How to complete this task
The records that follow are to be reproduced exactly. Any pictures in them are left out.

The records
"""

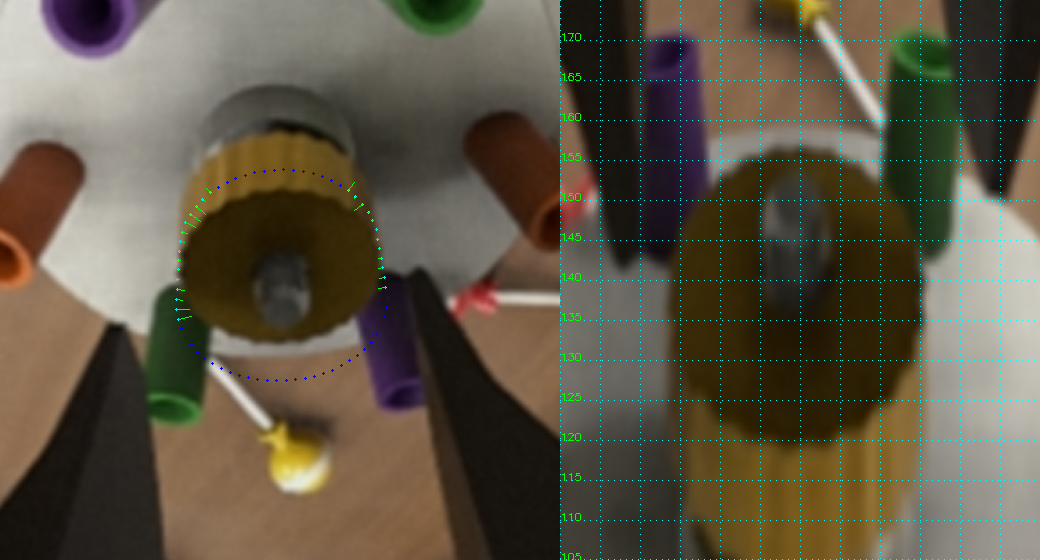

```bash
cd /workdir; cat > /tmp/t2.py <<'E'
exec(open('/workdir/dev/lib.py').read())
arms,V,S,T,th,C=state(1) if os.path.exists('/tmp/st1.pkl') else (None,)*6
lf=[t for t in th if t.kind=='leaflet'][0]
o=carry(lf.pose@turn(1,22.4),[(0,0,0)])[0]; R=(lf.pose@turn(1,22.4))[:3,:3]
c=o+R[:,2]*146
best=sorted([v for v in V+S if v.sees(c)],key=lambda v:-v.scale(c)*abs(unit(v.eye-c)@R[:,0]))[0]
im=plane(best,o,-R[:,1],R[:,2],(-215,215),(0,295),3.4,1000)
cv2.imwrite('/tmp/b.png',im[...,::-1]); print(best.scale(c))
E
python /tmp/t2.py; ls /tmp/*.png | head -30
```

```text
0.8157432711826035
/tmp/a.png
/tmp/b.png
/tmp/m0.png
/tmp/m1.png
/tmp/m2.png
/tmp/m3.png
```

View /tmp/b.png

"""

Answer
```bash
cd /workdir; cat > /tmp/t2.py <<'E'
exec(open('/workdir/dev/lib.py').read())
arms,V,S,T,th,C=state(1) if os.path.exists('/tmp/st1.pkl') else (None,)*6
lf=[t for t in th if t.kind=='leaflet'][0]
o=carry(lf.pose@turn(1,22.4),[(0,0,0)])[0]; R=(lf.pose@turn(1,22.4))[:3,:3]
c=o+R[:,2]*146
best=sorted([v for v in V+S if v.sees(c)],key=lambda v:-v.scale(c)*abs(unit(v.eye-c)@R[:,0]))[0]
im=plane(best,o,-R[:,1],R[:,2],(-215,215),(0,295),3.4,1000)
cv2.imwrite('/tmp/b.png',im[...,::-1]); print(best.scale(c))
E
python /tmp/t2.py; ls /tmp/*.png | head -30
```

```text
0.8157432711826035
/tmp/a.png
/tmp/b.png
/tmp/m0.png
/tmp/m1.png
/tmp/m2.png
/tmp/m3.png
```

View /tmp/b.png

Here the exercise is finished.